Biofilm cell motility is repressed on the RO membrane, but restored on motility plates

As expected, biofilm cells were not motile immediately after isolation from the biofouling layer and no motility halo was observed on motility plates after 6 h. In contrast, under similar conditions and cell concentration, the suspended cells were motile and the diameter of the motility halo was 26±9 mm after 6 h of incubation. However, after 12 h of incubation, the biofilm cells restored their motility phenotype and the diameter of the motility halo was 28±8 mm. For comparison, the suspended cells had a motility halo of 54±17 mm after 12 h of incubation. These results correspond with the microarray data and confirm that P. aeruginosa biofilm cells indeed repress their motility genes in a sessile mode of growth on the RO membrane.
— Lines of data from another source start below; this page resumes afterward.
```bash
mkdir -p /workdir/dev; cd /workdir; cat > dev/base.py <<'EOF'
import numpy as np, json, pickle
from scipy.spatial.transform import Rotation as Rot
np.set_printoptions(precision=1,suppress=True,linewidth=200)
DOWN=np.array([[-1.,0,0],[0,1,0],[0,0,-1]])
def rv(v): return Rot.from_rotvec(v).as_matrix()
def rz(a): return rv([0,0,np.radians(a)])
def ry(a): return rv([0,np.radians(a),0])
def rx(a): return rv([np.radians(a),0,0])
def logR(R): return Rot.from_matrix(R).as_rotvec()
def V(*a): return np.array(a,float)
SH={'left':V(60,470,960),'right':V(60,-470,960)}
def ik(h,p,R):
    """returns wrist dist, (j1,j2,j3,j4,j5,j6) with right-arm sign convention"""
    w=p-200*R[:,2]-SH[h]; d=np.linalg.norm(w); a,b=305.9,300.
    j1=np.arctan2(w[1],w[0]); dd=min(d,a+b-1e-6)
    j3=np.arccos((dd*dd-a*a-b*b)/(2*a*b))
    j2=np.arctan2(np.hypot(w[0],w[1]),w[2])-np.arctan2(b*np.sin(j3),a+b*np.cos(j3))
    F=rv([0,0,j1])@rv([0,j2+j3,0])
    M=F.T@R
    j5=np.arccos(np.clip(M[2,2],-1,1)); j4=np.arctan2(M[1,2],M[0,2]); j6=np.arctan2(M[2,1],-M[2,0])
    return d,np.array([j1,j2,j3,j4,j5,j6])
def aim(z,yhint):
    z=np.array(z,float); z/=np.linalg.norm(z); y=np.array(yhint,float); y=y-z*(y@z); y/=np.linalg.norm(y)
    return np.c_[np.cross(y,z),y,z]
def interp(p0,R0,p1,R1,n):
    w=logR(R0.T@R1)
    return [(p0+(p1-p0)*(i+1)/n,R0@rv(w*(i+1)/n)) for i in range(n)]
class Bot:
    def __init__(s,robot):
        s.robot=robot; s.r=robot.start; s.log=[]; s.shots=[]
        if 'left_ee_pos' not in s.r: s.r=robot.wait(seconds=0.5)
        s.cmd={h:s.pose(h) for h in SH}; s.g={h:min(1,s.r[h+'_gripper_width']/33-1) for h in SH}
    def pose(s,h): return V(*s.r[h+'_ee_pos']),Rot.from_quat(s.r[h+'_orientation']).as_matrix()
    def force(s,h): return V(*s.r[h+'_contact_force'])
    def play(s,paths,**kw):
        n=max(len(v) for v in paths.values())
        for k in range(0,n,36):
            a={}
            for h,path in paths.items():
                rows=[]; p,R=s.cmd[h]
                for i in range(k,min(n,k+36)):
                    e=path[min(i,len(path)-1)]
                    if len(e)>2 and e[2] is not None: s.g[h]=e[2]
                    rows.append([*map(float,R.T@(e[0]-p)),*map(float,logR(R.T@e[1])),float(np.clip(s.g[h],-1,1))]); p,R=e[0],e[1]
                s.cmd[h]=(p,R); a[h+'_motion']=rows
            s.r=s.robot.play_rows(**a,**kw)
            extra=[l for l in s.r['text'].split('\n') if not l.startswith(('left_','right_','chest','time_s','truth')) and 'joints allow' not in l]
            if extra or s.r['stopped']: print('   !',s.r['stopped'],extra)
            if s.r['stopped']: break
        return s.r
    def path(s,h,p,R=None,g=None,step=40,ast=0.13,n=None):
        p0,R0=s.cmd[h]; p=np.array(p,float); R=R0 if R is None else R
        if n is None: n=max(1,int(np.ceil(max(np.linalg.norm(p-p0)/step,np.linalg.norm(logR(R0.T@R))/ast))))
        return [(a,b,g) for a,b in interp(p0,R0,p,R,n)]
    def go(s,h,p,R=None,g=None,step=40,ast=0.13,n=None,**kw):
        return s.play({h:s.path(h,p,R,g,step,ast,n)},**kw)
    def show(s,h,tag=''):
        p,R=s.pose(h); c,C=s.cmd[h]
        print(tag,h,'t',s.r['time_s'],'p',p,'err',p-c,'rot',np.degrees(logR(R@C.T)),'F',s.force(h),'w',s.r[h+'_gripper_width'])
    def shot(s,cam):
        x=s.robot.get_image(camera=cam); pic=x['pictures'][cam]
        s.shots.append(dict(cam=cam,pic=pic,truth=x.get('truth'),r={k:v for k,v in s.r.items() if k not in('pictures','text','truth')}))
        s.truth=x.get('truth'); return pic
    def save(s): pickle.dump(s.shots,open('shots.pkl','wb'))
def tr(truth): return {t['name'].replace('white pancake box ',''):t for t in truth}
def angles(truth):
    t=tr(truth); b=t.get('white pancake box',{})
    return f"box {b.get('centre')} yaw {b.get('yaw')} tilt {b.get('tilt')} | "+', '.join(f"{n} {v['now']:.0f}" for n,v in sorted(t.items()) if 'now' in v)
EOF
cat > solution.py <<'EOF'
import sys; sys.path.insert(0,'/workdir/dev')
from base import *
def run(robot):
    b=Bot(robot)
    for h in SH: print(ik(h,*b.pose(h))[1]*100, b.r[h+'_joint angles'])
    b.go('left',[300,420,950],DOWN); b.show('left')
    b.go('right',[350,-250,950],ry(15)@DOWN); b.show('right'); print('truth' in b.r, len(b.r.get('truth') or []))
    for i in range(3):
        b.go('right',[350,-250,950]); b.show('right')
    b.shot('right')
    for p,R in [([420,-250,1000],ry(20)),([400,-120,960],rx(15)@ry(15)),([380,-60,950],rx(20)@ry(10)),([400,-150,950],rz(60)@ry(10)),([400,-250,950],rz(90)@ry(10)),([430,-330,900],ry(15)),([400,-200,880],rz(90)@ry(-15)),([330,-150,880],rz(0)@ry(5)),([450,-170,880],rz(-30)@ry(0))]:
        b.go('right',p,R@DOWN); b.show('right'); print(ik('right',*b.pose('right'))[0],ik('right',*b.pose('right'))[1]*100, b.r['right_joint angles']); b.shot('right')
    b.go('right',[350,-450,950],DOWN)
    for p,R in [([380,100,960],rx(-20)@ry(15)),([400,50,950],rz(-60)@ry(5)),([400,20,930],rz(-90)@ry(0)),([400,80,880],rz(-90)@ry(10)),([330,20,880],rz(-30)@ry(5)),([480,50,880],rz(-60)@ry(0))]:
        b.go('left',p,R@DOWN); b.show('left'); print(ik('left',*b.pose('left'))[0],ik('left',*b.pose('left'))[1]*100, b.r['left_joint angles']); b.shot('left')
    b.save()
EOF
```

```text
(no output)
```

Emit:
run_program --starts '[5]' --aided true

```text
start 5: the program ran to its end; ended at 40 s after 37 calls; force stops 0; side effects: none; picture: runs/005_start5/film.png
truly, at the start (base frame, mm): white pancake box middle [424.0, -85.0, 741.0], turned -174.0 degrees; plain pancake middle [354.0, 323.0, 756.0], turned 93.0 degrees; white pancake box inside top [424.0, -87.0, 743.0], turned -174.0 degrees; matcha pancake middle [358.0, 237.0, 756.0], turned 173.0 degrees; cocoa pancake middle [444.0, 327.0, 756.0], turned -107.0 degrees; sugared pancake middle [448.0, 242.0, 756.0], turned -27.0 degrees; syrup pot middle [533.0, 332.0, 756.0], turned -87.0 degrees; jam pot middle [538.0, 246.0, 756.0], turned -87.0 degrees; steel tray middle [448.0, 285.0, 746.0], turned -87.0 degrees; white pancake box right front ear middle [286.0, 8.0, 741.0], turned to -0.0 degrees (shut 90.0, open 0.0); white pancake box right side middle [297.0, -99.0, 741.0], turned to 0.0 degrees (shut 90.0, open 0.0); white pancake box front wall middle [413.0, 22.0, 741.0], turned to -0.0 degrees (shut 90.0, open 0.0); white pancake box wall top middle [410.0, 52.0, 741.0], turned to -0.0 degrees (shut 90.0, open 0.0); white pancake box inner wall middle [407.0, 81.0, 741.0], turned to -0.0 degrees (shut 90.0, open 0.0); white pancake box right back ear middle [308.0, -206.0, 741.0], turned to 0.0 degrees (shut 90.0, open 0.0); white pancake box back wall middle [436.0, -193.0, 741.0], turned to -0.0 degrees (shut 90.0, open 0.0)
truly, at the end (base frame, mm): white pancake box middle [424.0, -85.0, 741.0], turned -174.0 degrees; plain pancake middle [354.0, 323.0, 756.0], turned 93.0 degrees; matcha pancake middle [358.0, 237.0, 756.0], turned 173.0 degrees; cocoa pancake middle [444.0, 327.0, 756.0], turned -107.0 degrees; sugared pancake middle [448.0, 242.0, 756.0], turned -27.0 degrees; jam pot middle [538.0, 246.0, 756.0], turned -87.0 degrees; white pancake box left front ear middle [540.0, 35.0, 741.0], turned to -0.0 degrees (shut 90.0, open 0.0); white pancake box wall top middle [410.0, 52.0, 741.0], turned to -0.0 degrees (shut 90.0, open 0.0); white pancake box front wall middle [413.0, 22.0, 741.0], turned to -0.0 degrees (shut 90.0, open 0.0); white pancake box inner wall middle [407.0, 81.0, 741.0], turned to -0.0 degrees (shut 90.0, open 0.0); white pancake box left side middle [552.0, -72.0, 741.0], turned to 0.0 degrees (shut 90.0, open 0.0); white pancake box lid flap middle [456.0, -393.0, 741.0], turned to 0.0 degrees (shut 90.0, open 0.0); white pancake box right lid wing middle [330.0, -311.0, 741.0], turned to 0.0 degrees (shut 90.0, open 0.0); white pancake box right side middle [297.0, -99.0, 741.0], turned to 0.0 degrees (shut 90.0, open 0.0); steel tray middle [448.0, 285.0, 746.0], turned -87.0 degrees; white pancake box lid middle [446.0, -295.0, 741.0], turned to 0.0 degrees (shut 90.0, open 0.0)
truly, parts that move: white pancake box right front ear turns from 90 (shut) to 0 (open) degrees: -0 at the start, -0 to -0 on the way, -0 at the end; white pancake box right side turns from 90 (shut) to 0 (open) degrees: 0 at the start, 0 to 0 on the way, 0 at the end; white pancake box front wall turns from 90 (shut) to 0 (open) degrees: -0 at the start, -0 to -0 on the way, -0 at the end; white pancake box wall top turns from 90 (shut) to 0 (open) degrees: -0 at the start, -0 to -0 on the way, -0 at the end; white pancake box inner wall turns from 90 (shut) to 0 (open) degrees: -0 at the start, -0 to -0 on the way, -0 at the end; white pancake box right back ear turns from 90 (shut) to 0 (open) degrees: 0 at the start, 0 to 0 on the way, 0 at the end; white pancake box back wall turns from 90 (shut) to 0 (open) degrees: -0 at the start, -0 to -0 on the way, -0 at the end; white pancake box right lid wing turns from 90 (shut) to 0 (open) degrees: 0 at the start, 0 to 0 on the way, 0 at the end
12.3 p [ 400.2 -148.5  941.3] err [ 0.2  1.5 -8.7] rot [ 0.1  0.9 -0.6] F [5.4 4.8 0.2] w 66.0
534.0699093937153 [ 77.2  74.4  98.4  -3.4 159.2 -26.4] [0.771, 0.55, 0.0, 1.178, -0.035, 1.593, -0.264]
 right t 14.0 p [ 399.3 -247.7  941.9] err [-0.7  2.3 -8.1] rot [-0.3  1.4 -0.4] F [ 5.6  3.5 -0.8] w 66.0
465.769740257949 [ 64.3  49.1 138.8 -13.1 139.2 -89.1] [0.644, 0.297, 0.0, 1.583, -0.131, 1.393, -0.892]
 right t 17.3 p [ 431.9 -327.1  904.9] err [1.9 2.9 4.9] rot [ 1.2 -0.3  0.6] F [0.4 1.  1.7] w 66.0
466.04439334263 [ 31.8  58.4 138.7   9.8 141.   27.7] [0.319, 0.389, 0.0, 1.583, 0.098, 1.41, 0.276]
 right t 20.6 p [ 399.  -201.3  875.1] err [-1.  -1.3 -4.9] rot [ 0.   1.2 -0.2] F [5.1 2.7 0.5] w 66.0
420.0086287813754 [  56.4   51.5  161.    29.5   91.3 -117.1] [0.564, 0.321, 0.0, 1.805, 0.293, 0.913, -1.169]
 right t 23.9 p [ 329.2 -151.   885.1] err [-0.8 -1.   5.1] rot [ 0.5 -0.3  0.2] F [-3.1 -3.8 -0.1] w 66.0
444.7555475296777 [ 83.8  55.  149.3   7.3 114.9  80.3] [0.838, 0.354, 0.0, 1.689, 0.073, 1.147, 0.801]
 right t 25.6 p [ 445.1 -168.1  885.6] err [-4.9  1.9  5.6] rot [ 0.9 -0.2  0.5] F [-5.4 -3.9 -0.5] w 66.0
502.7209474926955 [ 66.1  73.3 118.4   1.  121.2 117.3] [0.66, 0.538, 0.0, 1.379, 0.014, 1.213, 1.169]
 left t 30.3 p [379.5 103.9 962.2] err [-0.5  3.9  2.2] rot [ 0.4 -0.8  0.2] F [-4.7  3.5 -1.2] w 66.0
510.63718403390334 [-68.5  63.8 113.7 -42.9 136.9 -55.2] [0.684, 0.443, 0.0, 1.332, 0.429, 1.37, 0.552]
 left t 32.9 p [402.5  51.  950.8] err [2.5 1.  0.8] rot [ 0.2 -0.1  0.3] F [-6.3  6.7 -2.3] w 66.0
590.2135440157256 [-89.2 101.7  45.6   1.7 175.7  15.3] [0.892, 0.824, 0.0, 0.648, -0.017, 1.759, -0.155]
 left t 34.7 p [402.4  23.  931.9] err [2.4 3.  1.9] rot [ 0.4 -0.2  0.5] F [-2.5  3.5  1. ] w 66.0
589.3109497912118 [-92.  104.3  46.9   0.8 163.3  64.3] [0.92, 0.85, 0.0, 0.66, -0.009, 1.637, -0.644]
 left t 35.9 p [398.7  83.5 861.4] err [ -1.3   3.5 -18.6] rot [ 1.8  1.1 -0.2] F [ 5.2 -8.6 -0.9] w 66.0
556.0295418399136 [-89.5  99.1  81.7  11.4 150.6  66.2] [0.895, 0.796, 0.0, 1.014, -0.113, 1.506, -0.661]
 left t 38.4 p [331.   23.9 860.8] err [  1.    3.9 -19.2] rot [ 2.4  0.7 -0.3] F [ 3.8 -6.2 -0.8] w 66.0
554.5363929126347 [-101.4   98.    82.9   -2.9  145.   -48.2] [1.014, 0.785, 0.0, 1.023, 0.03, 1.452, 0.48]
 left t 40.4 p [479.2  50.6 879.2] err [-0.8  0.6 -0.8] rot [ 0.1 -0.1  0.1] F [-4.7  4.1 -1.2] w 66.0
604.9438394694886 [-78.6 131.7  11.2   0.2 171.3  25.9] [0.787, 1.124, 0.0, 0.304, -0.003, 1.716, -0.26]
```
Chemotaxis response of suspended versus RO biofilm cells

Using Adler's method (Adler, 1973), chemotaxis response was higher by 12- and 17-fold in the suspended cells for L-serine and citrate, respectively (Figure 4). Interestingly, a chemotaxis-related gene cluster (PAO176, PAO177, PAO178 and PAO179) was repressed in the biofilm cells between 2- and 2.6-fold. In the study by Southey-Pillig et al. (2005), the gene product of PAO180, a probable chemotaxis transducer, was identified to be induced in a late matured P. aeruginosa biofilm. Chemotaxis genes were also induced in P. aeruginosa biofilms in other studies (Waite et al., 2005). In this study, the increased chemotaxis response in the suspended cells corresponds to the absence of nutrients in the bulk liquid in comparison to the increased concentration of organics and electrolytes in the polarized layer near the membrane surface. Also, this phenotype supports the induction of chemotaxis genes in the suspended cells in the RO unit (Table 2). The repression of chemotaxis genes in a biofilm of P. aeruginosa on RO membranes is additional evidence for the unique pattern of gene expression in RO biofilms, typical of most cases in practice, when nutrients are limiting cell growth. The chemotaxis response of the suspended cells is suggested here to enhance biofouling by cells swimming toward the membrane surface in addition to cell deposition on the membrane due to permeate flux.

Figure 4
figure 4

A 1 h chemotaxis response toward L-serine and citrate of suspended and biofilm P. aeruginosa cells isolated from the reverse osmosis (RO) unit. Cells were washed with secondary effluent growth media, without the carbon source. Chemotaxis response ratio was determined as the ratio of the number of the cells in the capillaries with the chemo-attractant divided by the number of cells in the absence of the chemo-attractant.

In conclusion, the recently proposed ‘biofilm-enhanced concentration polarization’ phenomenon (Herzberg and Elimelech, 2007) is shown here to affect major genetic traits in the biofouling layer of RO membranes using a model strain. Under limited access to a carbon source in the bulk liquid, faster growing cells were observed in the biofilm layer close to the membrane surface. We present the first DNA microarray data on biofilms comprising faster growing cells in comparison to the suspended culture. Genes previously reported to be induced in laboratory P. aeruginosa biofilms were repressed in the RO biofilm. The repression of genes related to stress, adaptation, chemotaxis and resistance to antimicrobial agents in the RO biofilm cells raises the same question recently reported by Mikkelsen et al. (2007): Which physiological changes in biofilm cells relate to the aggregated mode of cell growth (or ‘biofilm lifestyle’), and which are attributed to changes in environmental conditions (such as concentration polarization of nutrients adjacent to the RO membrane surface)?